Thankfully the codes themselves are correct, however, V-Dem maintains independent listings for all three states even while they were unified under various arrangements between 1992-2006. The course of action here depends on your intended use and additional datasets. Taking the mean of Serbia and Montenegro (maybe even Kosovo) over this time period is one potential correction. For this guide, we will average Serbia and Montenegro. You may want to consider doing the same for Kosovo and Serbia or all 3 states.

for(i in 1995:2005) vdem[cow %in% c(341,345) & year==i, (metrics):=lapply(.SD, mean, na.rm = TRUE), .SDcols = metrics]

The coverage and coding for Kosovo is correct; it can be left if other data of interest recognizes the state.

Other Considerations

Sudan (625) and South Sudan (626) split in 2011. Check them in V-Dem.

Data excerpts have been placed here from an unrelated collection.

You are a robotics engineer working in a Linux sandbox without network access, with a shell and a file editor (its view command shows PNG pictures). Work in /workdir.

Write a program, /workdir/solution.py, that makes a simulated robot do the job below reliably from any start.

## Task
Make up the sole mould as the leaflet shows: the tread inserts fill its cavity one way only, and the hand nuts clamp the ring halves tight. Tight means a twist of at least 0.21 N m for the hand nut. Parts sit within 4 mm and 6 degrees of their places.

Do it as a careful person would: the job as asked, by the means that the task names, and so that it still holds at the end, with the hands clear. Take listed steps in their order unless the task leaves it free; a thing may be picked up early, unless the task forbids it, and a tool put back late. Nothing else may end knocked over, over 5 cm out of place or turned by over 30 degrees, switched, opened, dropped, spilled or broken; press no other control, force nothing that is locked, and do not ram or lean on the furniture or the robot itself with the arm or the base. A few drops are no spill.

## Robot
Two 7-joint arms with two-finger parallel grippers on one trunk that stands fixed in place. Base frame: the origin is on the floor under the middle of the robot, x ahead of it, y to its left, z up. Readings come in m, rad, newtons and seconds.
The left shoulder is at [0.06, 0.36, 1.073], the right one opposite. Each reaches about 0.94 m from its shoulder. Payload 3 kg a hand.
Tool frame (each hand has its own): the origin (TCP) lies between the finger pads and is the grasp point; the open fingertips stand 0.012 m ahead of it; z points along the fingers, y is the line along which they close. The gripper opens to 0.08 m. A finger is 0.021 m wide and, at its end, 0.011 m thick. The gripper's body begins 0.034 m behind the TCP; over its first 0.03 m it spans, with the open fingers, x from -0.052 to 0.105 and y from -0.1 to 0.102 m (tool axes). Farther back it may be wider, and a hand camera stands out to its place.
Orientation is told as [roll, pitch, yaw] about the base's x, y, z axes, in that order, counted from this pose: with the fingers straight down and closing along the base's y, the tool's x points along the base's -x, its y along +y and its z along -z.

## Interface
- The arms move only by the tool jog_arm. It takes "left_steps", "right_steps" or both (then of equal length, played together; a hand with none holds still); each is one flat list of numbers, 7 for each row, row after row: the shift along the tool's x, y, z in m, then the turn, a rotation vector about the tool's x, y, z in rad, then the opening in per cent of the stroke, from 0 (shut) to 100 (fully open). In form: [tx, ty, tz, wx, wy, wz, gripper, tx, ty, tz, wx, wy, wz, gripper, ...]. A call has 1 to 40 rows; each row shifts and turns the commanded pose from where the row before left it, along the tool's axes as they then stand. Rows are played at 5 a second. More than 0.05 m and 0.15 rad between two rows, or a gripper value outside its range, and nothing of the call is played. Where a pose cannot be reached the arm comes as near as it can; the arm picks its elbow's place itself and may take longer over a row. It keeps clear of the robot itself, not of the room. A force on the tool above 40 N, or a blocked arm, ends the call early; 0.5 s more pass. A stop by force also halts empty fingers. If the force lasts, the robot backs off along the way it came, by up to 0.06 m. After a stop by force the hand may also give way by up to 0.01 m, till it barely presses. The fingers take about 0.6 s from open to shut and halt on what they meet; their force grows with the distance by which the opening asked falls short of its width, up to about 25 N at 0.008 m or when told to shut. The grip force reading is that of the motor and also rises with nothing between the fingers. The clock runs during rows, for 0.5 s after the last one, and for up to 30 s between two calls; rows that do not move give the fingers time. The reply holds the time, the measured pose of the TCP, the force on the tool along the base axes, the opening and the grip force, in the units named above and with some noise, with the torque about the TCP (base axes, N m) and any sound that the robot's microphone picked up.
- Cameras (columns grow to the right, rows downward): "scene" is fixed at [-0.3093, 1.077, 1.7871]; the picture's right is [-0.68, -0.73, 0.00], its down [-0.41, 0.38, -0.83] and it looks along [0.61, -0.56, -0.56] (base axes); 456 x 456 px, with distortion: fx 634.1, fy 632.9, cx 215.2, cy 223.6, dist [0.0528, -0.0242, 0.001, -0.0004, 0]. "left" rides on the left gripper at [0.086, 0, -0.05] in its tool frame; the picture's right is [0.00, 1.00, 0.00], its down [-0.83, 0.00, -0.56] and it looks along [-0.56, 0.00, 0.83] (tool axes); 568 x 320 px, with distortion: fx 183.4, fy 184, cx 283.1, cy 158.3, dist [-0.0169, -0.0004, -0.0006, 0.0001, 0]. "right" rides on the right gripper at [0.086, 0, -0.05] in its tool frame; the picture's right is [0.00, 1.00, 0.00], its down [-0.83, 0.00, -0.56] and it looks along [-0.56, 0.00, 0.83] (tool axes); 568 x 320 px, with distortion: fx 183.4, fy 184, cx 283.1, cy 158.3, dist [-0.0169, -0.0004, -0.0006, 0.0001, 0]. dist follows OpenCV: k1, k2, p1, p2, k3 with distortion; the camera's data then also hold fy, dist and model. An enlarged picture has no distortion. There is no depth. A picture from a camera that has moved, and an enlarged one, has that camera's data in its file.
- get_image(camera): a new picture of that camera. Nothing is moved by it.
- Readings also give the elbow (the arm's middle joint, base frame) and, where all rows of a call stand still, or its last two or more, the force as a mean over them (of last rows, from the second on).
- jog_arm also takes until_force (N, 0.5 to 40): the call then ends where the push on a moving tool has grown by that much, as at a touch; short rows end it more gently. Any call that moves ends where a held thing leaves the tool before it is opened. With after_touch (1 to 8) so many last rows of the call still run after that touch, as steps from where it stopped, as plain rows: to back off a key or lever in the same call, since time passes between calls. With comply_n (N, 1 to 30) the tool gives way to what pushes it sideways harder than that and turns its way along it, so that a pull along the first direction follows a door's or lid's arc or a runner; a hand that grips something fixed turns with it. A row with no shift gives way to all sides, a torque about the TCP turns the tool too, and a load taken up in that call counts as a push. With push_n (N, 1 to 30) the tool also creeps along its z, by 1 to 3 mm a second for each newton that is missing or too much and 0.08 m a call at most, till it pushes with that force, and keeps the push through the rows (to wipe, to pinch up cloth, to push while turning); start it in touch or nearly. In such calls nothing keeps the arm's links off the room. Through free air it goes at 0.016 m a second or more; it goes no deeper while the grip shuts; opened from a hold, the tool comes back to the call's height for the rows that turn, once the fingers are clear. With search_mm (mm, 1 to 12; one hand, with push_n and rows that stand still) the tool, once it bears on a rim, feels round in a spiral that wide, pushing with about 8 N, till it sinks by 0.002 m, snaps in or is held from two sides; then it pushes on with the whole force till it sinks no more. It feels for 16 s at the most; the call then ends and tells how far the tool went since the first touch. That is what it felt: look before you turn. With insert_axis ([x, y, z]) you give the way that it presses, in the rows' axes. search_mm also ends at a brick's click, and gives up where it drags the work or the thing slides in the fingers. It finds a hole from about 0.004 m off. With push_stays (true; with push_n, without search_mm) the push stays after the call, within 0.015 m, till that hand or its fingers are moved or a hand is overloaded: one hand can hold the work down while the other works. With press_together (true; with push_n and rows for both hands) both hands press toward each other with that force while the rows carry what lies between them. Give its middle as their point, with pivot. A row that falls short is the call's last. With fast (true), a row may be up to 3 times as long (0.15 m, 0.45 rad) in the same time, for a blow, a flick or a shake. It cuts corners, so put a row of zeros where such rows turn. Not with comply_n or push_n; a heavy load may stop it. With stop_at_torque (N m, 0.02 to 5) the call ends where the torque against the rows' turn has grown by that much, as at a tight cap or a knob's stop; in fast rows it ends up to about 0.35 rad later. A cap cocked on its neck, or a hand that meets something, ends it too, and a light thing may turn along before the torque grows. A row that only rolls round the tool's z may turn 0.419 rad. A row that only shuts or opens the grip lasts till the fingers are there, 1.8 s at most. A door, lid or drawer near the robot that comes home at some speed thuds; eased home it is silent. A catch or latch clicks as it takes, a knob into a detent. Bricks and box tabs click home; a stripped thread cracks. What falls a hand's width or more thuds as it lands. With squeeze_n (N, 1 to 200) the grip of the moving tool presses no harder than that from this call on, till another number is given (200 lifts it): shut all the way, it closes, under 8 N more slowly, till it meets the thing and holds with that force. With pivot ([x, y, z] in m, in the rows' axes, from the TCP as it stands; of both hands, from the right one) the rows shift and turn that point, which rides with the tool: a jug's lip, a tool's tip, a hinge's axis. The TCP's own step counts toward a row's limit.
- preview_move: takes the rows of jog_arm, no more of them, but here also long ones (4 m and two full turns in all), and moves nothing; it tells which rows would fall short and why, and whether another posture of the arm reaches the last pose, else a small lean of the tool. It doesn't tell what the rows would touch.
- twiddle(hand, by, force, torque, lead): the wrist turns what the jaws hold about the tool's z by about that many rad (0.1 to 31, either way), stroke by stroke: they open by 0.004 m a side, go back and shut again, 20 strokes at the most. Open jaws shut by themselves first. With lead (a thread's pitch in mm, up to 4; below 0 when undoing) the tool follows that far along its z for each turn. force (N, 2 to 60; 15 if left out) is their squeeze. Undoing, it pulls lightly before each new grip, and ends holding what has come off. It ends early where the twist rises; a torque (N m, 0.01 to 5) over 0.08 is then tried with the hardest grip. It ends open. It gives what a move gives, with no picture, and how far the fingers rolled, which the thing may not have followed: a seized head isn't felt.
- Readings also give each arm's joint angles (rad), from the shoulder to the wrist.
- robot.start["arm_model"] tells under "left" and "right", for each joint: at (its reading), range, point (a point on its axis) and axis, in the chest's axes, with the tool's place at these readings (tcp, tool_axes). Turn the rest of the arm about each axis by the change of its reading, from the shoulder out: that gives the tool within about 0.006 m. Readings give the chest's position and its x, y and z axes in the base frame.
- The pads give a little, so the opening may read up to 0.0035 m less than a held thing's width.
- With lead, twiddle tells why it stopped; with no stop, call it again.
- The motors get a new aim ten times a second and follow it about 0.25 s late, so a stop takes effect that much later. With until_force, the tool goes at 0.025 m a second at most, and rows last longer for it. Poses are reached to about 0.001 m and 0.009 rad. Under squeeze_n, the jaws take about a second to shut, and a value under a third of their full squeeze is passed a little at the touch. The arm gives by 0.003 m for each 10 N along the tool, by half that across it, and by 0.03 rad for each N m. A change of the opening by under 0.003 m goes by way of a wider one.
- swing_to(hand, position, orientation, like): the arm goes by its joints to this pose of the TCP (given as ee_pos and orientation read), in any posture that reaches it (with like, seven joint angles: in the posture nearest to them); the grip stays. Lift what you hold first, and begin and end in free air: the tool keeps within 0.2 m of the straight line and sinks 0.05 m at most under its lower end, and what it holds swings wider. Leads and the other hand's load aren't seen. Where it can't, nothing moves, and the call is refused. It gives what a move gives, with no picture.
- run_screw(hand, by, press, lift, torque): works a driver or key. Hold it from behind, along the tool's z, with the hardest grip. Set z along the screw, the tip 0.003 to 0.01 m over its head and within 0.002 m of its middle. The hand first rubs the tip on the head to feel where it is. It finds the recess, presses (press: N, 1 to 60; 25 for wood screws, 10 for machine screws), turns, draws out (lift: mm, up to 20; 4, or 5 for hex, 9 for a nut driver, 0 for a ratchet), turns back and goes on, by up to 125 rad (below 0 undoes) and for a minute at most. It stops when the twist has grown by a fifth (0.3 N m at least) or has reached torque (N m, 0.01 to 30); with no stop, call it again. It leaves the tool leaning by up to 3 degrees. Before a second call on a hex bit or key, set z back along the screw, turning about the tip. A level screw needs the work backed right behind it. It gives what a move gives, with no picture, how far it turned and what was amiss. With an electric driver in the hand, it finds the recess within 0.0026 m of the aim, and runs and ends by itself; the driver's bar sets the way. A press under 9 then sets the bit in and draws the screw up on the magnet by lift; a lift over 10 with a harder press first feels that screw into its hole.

dcast(vdem[cow %in% c(625,626), .(country_name, cow, year)],year~cow, value.var = "country_name")
#>     year   625         626
#>  1: 1951 Sudan        <NA>
#>  2: 1952 Sudan        <NA>
#>  3: 1953 Sudan        <NA>
#>  4: 1954 Sudan        <NA>
#>  5: 1955 Sudan        <NA>
#>  6: 1956 Sudan        <NA>
#>  7: 1957 Sudan        <NA>
#>  8: 1958 Sudan        <NA>
#>  9: 1959 Sudan        <NA>
#> 10: 1960 Sudan        <NA>
#> 11: 1961 Sudan        <NA>
#> 12: 1962 Sudan        <NA>
#> 13: 1963 Sudan        <NA>
#> 14: 1964 Sudan        <NA>
#> 15: 1965 Sudan        <NA>
#> 16: 1966 Sudan        <NA>
#> 17: 1967 Sudan        <NA>
#> 18: 1968 Sudan        <NA>
#> 19: 1969 Sudan        <NA>
#> 20: 1970 Sudan        <NA>
#> 21: 1971 Sudan        <NA>
#> 22: 1972 Sudan        <NA>
#> 23: 1973 Sudan        <NA>
#> 24: 1974 Sudan        <NA>
#> 25: 1975 Sudan        <NA>
#> 26: 1976 Sudan        <NA>
#> 27: 1977 Sudan        <NA>
#> 28: 1978 Sudan        <NA>
#> 29: 1979 Sudan        <NA>
#> 30: 1980 Sudan        <NA>
#> 31: 1981 Sudan        <NA>
#> 32: 1982 Sudan        <NA>
#> 33: 1983 Sudan        <NA>
#> 34: 1984 Sudan        <NA>
#> 35: 1985 Sudan        <NA>
#> 36: 1986 Sudan        <NA>
#> 37: 1987 Sudan        <NA>
#> 38: 1988 Sudan        <NA>
#> 39: 1989 Sudan        <NA>
#> 40: 1990 Sudan        <NA>
#> 41: 1991 Sudan        <NA>
#> 42: 1992 Sudan        <NA>
#> 43: 1993 Sudan        <NA>
#> 44: 1994 Sudan        <NA>
#> 45: 1995 Sudan        <NA>
#> 46: 1996 Sudan        <NA>
#> 47: 1997 Sudan        <NA>
#> 48: 1998 Sudan        <NA>
#> 49: 1999 Sudan        <NA>
#> 50: 2000 Sudan        <NA>
#> 51: 2001 Sudan        <NA>
#> 52: 2002 Sudan        <NA>
#> 53: 2003 Sudan        <NA>
#> 54: 2004 Sudan        <NA>
#> 55: 2005 Sudan        <NA>
#> 56: 2006 Sudan        <NA>
#> 57: 2007 Sudan        <NA>
#> 58: 2008 Sudan        <NA>
#> 59: 2009 Sudan        <NA>
#> 60: 2010 Sudan        <NA>
#> 61: 2011 Sudan South Sudan
#> 62: 2012 Sudan South Sudan
#> 63: 2013 Sudan South Sudan
#> 64: 2014 Sudan South Sudan
#> 65: 2015 Sudan South Sudan
#> 66: 2016 Sudan South Sudan
#> 67: 2017 Sudan South Sudan
#> 68: 2018 Sudan South Sudan
#> 69: 2019 Sudan South Sudan
#> 70: 2020 Sudan South Sudan
#> 71: 2021 Sudan South Sudan
#> 72: 2022 Sudan South Sudan
#>     year   625         626

This is correct. Lastly, we should check V-Dem against our CoW reference (states::cowstates) to see if V-Dem is missing any countries.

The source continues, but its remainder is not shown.